The deleted tweet kind of undermines London’s new talking point that Porton Down was never charged with figuring out the substance’s point of origin, and adds fuel to critics–and the Russians–who have been saying that the UK government is way out over its skis in terms of the claims it’s been making about the Skripal case. This is not to say that Russia wasn’t behind the attack, just that London has likely been making claims without waiting for the evidence to back them up.

The Russians have convened a special session of the United Nations Security Council for Thursday in which they are likely to rake Johnson over the coals and attempt to discredit the entire Skripal investigation. The Russians want to conduct a joint investigation into the case, which is pretty absurd–imagine the LA district attorney asking OJ to help figure out who killed Nicole–but Johnson has single-handedly breathed new life into their claims of innocence.

AMERICAS

BRAZIL

Former and would-be future Brazilian President Luiz Inácio Lula da Silva got a step closer to going to prison on Wednesday when Supreme Court Justice Rosa Weber ruled against his motion to stay out of prison while he appeals a corruption conviction. Her vote was apparently considered pivotal, and it now seems likely that a majority of the court will vote to send Lula up the river post haste.

Lula has been the overwhelming favorite to win October’s presidential election, which admittedly is absurd considering that he’s already been convicted of corruption and is facing six (!) other corruption-related trials. But once you get past the absurdity, this ruling–which presumably means he’ll no longer be allowed to run–could throw Brazilian politics into chaos. The incumbent, Michel Temer, has begun suggesting that he’ll run for reelection despite being about as popular as leprosy, so that should be fun.

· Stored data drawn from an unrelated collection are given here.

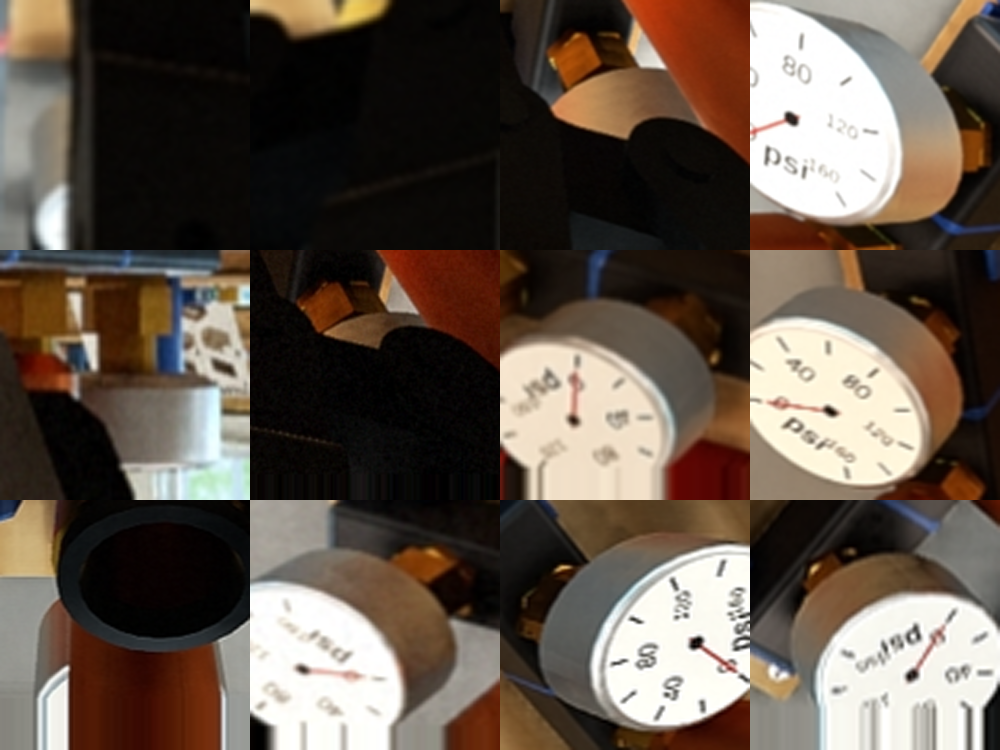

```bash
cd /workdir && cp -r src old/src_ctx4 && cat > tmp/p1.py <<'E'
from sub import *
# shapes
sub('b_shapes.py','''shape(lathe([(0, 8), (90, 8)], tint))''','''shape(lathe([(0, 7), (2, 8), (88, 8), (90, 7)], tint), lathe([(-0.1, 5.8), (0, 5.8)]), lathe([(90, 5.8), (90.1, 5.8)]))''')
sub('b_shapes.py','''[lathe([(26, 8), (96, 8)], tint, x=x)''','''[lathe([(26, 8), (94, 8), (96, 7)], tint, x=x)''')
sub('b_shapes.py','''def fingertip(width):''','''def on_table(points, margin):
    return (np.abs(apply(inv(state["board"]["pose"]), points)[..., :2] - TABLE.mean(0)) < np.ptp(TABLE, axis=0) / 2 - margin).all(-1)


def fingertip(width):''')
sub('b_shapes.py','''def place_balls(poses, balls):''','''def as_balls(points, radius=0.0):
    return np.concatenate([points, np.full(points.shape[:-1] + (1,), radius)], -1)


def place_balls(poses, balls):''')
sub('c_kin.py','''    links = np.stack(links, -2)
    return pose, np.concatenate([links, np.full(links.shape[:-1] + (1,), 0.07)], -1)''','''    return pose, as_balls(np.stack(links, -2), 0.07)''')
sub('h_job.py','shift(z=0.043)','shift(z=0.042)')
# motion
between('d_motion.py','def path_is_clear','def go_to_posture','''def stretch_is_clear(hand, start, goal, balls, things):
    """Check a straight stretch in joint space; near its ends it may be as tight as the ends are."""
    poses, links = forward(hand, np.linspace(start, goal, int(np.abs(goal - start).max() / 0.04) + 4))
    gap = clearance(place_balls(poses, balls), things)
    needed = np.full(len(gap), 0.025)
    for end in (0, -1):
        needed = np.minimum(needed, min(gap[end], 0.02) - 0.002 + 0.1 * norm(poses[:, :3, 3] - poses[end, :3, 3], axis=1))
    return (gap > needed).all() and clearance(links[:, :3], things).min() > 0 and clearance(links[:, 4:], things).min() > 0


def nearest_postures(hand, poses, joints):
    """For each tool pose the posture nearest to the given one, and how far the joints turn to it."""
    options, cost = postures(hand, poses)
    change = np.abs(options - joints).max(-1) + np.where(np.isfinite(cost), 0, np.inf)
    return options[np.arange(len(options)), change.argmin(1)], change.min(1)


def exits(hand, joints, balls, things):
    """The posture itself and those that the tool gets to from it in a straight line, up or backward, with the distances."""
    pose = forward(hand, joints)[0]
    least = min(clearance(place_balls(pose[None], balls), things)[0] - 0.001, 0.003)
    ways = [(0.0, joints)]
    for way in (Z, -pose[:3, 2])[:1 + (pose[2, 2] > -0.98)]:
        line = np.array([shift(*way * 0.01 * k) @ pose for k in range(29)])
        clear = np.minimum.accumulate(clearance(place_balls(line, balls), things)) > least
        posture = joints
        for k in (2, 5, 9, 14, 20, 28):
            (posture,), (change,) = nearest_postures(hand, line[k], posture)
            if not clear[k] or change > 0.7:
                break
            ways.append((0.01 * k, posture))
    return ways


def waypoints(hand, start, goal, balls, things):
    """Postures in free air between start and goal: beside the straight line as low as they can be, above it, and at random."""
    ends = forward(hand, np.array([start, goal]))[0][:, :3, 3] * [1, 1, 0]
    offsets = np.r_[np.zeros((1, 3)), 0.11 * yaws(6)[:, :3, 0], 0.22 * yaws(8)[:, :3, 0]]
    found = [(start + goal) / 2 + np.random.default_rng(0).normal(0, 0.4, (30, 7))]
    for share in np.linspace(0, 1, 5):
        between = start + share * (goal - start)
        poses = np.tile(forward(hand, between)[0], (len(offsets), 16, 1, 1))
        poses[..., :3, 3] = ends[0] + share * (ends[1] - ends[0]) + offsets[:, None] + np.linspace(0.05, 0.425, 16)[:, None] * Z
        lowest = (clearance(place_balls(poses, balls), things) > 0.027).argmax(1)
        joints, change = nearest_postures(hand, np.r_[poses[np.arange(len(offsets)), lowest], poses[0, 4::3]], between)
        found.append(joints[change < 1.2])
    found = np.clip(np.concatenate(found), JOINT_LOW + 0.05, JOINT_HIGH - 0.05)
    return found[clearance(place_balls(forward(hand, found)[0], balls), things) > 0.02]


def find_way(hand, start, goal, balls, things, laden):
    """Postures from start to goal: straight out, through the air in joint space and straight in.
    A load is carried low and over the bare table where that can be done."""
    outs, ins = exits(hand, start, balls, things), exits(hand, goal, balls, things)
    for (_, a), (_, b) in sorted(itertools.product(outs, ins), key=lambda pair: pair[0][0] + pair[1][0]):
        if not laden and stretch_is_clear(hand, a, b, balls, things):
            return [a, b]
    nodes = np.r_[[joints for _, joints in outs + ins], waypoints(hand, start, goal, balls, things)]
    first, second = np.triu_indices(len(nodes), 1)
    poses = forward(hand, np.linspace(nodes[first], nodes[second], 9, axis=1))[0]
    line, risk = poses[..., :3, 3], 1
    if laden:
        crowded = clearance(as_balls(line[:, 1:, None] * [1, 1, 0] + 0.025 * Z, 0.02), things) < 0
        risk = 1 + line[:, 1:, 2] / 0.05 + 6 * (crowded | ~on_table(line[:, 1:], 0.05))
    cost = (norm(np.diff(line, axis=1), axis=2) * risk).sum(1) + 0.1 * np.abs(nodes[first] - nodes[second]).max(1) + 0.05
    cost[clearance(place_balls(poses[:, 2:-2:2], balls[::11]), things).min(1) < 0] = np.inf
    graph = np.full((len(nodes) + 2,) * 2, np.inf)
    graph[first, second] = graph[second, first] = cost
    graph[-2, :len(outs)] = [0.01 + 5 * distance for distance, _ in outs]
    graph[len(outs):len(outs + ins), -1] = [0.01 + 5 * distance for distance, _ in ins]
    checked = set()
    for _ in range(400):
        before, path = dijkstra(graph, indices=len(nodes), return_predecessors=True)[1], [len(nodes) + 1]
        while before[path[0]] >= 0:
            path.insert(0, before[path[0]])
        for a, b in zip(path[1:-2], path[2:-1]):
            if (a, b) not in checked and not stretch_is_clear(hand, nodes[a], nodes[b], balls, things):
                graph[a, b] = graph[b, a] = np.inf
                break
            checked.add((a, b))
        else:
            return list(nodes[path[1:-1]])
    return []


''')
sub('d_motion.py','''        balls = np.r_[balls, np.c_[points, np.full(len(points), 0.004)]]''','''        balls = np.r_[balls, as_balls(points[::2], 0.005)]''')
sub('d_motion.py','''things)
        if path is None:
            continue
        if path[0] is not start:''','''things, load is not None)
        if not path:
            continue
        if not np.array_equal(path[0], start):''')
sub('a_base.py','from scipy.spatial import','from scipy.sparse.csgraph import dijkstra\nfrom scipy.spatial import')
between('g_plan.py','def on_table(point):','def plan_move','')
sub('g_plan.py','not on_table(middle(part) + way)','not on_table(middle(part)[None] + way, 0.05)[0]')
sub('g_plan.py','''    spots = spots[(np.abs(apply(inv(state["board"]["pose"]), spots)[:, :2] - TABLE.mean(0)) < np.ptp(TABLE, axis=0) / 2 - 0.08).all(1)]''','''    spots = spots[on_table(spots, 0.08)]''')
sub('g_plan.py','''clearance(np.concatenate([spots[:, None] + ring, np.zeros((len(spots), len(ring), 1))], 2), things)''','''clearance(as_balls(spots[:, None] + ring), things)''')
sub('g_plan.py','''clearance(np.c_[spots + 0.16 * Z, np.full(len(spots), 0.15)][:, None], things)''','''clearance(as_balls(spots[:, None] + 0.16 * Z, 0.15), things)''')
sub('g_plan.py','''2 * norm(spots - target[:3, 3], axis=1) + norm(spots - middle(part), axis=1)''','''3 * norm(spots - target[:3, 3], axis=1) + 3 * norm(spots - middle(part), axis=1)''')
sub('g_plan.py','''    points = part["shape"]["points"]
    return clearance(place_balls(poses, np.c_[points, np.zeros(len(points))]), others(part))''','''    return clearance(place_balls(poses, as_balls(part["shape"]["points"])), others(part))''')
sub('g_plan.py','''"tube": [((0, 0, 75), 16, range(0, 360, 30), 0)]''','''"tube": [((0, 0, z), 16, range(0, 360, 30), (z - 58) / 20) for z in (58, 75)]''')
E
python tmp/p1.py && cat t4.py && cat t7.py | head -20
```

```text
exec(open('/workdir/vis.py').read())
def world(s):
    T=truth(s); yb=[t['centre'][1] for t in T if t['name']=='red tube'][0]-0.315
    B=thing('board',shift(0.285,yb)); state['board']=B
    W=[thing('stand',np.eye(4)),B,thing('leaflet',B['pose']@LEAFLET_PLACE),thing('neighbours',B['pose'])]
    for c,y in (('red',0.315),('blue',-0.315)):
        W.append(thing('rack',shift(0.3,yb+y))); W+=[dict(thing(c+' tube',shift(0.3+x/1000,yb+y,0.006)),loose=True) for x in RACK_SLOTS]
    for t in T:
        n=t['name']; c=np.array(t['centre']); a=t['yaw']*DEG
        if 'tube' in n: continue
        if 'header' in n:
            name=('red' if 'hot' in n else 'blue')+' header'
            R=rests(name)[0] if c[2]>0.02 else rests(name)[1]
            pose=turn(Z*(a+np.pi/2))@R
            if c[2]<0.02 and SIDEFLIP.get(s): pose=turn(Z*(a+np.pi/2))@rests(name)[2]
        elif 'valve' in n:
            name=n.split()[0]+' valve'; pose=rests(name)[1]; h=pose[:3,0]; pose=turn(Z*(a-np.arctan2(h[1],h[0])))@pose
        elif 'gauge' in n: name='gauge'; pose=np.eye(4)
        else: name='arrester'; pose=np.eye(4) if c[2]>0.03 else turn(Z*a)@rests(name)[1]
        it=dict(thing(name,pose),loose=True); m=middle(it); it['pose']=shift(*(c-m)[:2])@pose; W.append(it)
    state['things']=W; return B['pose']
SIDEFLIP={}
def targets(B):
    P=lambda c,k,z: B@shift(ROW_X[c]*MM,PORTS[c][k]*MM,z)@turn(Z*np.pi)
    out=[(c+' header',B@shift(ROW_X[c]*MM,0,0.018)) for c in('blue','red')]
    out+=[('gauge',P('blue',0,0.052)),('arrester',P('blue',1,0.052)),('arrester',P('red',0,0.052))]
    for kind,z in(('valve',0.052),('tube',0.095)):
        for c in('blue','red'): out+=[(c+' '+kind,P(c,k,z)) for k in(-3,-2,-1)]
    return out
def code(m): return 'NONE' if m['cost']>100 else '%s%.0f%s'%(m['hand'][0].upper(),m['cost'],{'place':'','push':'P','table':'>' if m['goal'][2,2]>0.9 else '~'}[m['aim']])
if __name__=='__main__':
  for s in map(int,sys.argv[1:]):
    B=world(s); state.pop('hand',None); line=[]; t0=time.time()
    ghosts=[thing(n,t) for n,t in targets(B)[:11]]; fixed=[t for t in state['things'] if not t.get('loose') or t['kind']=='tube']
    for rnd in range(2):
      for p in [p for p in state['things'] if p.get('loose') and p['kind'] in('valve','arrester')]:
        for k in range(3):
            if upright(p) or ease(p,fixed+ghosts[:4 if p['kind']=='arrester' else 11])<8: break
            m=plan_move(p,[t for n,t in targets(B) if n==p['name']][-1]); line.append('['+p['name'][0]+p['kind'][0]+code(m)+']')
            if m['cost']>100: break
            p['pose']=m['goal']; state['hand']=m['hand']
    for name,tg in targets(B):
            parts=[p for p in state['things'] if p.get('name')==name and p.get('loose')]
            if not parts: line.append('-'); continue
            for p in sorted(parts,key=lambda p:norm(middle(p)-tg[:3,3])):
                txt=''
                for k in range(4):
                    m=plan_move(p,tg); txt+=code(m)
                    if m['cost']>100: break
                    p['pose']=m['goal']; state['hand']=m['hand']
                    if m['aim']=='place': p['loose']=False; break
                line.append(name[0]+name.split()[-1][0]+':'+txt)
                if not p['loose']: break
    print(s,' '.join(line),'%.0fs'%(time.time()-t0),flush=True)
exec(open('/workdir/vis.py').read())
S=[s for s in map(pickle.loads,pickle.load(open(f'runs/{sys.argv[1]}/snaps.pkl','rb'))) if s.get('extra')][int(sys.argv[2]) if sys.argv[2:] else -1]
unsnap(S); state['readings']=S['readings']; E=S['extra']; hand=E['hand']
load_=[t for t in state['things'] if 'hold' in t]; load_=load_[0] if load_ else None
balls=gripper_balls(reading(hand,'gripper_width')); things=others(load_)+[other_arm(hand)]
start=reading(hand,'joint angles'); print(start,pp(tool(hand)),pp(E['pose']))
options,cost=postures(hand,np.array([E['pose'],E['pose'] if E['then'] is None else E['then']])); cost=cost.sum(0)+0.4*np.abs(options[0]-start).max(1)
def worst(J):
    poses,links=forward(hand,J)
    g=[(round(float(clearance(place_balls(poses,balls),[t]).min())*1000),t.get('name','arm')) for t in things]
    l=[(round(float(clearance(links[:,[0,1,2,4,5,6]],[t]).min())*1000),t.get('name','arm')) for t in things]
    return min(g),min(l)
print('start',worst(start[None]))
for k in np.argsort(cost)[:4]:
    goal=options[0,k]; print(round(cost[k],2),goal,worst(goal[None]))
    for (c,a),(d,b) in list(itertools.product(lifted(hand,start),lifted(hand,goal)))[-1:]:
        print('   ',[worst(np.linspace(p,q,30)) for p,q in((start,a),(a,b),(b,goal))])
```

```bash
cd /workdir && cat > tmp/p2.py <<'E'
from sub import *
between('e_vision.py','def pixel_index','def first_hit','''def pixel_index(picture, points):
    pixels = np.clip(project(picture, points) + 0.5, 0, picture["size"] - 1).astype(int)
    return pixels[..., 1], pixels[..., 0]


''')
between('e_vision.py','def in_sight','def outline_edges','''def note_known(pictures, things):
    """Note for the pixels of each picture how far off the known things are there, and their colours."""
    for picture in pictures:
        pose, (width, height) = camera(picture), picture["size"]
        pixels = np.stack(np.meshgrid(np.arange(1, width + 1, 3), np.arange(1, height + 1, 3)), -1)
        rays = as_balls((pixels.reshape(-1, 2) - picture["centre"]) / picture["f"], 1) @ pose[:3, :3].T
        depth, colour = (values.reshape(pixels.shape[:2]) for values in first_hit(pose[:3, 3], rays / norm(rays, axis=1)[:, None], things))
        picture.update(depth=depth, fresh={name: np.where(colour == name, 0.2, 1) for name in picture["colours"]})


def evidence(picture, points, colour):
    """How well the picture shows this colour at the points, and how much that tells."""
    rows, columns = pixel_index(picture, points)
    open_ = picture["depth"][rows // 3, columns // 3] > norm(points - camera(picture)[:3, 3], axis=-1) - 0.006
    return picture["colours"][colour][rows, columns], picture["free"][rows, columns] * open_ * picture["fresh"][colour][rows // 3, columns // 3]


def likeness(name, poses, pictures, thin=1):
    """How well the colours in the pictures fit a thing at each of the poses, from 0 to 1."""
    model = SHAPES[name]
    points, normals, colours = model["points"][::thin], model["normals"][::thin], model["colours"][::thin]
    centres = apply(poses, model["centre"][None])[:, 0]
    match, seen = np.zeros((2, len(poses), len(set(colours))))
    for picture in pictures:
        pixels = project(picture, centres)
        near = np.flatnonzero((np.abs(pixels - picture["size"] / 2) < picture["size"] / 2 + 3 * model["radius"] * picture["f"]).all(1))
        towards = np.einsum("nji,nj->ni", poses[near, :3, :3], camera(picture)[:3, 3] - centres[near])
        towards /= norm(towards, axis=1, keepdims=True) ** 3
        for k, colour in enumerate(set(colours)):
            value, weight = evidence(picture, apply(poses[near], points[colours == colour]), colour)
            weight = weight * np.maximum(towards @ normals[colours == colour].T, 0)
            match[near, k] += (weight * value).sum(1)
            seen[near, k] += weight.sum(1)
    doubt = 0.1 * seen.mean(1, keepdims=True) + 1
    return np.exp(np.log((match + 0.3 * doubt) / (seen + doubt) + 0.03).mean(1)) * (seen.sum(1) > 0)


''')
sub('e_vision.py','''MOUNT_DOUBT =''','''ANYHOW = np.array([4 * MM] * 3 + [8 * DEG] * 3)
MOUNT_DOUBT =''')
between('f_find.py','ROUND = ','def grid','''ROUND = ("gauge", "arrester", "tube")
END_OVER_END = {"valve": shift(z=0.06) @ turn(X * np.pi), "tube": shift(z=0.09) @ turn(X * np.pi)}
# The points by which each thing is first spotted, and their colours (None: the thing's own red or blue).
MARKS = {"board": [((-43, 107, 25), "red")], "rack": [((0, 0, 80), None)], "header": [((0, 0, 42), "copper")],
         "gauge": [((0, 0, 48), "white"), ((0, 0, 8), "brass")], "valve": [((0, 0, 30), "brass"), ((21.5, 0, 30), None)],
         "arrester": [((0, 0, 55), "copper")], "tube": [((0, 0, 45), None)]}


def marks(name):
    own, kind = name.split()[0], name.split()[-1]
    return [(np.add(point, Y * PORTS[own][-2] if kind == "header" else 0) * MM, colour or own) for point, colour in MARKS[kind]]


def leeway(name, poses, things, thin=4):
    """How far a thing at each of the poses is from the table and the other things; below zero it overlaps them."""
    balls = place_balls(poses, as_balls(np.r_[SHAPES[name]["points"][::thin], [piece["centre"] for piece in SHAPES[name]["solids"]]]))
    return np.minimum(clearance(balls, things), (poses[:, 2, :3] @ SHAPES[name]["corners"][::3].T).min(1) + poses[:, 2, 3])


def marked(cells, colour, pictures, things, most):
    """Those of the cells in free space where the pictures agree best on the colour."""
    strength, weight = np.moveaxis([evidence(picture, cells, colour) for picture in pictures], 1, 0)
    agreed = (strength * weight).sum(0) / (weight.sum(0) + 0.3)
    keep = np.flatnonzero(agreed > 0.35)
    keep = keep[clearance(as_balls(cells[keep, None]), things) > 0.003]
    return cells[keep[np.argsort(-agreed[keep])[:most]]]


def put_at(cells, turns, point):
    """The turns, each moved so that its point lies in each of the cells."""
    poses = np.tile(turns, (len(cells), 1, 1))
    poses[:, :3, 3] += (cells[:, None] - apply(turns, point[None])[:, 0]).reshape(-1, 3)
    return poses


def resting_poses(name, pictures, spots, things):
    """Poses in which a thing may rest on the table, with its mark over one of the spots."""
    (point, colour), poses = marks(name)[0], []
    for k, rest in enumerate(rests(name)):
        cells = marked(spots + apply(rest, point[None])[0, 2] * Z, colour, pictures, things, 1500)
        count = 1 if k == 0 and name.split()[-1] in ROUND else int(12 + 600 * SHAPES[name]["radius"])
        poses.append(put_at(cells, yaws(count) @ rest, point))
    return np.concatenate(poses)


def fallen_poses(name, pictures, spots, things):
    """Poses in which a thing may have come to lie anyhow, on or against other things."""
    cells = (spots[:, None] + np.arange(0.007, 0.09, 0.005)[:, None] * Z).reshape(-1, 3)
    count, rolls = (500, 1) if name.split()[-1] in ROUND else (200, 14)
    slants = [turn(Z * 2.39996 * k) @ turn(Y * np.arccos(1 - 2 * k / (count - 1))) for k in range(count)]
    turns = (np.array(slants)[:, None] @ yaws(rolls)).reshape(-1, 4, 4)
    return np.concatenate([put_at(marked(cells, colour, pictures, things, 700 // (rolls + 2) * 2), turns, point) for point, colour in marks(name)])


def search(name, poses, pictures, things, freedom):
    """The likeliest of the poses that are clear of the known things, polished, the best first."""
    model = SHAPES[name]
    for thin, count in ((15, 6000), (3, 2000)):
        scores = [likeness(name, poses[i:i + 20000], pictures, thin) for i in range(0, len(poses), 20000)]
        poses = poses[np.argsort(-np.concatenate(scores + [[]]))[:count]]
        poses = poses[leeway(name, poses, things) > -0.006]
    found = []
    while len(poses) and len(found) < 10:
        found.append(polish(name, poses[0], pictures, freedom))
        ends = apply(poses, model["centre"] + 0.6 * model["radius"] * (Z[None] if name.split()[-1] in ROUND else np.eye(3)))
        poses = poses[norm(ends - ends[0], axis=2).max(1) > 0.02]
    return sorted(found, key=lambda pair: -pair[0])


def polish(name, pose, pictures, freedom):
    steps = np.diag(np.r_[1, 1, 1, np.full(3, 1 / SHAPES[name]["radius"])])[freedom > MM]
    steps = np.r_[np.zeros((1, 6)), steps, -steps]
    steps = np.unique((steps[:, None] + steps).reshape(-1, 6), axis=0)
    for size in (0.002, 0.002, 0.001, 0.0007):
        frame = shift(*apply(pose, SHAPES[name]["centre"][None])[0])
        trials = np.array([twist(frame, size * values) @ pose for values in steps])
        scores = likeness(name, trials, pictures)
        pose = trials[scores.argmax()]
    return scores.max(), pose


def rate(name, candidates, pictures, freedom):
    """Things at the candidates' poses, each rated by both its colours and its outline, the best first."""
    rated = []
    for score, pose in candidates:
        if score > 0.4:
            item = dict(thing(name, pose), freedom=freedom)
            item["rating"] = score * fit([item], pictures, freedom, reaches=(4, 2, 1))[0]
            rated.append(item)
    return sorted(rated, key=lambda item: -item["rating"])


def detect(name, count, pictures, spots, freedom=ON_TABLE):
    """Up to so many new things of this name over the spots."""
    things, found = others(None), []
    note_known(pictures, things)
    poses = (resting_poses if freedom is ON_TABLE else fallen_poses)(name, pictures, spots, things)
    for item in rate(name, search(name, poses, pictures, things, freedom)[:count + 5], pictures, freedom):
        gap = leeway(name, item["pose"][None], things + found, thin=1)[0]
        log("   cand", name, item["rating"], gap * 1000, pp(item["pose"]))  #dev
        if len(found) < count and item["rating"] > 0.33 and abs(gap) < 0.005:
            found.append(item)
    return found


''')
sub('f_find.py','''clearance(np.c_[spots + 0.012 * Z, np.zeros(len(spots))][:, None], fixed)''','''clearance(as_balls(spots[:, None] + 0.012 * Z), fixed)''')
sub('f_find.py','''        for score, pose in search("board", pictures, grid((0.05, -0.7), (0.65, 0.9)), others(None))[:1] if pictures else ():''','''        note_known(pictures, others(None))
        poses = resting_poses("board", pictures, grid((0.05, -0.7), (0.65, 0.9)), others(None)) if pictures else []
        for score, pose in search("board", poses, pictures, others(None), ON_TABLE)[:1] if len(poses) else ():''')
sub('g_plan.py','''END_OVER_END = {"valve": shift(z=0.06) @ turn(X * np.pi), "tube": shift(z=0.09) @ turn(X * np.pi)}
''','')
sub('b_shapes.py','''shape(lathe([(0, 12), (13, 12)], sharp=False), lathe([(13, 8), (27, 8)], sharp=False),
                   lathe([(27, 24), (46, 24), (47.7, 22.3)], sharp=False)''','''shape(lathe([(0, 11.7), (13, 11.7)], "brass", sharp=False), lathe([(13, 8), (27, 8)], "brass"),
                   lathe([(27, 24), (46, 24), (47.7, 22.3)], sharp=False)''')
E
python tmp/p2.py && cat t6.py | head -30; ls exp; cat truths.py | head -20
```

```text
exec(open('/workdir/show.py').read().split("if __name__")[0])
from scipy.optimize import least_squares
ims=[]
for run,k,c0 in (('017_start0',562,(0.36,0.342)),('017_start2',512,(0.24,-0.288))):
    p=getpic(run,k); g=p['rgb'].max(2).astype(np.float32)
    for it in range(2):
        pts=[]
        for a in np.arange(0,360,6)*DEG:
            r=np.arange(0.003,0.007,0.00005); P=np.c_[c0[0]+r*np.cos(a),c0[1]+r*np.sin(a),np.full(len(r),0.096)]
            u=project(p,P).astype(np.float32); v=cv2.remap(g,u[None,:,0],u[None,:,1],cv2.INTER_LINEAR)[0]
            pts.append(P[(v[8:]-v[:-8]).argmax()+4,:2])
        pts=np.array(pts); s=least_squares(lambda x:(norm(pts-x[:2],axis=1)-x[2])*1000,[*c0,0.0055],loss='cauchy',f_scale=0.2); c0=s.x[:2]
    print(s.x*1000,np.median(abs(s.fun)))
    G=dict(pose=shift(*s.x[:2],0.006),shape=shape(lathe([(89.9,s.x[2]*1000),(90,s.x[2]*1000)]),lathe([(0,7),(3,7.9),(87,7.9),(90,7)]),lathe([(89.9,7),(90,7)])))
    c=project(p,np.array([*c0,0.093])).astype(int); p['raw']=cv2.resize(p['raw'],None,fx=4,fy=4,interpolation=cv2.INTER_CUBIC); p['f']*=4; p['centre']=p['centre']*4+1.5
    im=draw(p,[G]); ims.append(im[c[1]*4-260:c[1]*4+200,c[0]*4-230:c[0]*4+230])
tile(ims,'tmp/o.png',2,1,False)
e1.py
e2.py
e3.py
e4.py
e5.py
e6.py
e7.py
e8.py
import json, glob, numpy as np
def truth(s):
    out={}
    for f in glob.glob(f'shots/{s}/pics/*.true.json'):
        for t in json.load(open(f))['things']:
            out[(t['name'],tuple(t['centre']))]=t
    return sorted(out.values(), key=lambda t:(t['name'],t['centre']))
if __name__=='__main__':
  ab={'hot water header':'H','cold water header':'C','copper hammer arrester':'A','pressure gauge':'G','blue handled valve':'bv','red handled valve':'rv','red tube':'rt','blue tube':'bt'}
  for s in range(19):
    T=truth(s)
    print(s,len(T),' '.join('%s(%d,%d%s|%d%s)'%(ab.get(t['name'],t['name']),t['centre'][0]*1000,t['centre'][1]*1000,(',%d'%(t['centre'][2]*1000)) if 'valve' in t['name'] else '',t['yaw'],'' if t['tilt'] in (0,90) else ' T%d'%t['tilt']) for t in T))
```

Adding to the crisis, the Brazilian military had been making noises about possibly, uh, involving itself in the political process should the court decide to grant Lula his freedom pending appeal. While that outcome may have been averted thanks to Weber’s vote, it’s still not a good sign when the military starts sniffing around the political process. And it will add to the belief among Lula’s supporters that his conviction has been part of an elaborate process to block him from attaining the presidency again.

UNITED STATES

Great news, everybody! The Pentagon says the Global War on Terror is coming to an end! We did it! Awesome! Peace in our ti–I’m sorry, what’s that?

“Great power competition, not terrorism, has emerged as the central challenge to U.S. security and prosperity,” claimed Pentagon Comptroller David Norquist while releasing the Pentagon’s $686 billion budget request in January. “It is increasingly apparent that China and Russia want to shape a world consistent with their authoritarian values and, in the process, replace the free and open order that has enabled global security and prosperity since World War II.”

 

Of course, just how committed President Trump is to the preservation of that “free and open order” remains questionable given his determination to scuttle international treaties and ignite a global trade war. Similarly, whether China and Russia truly seek to undermine the existing world order or simply make it less American-centric is a question that deserves close attention, just not today.

 

The reason is simple enough. The screaming headline you should have seen in any paper (but haven’t) is this: the U.S. military has made up its mind about the future. It has committed itself and the nation to a three-front geopolitical struggle to resist Chinese and Russian advances in Asia, Europe, and the Middle East.

Oh, cool. Well that should be fun. On the plus side we’re going to have to buy a shitload of expensive new military stuff, so if you’re a defense contractor start working on your designs for drones that only occasionally attack their own operators, submarines that dissolve in salt water, and tanks that cost $2.4 billion a piece but can’t be fitted for treads until upgrade 12.7 in 2029 at an additional cost of $1.6 billion per tread. The world is your oyster.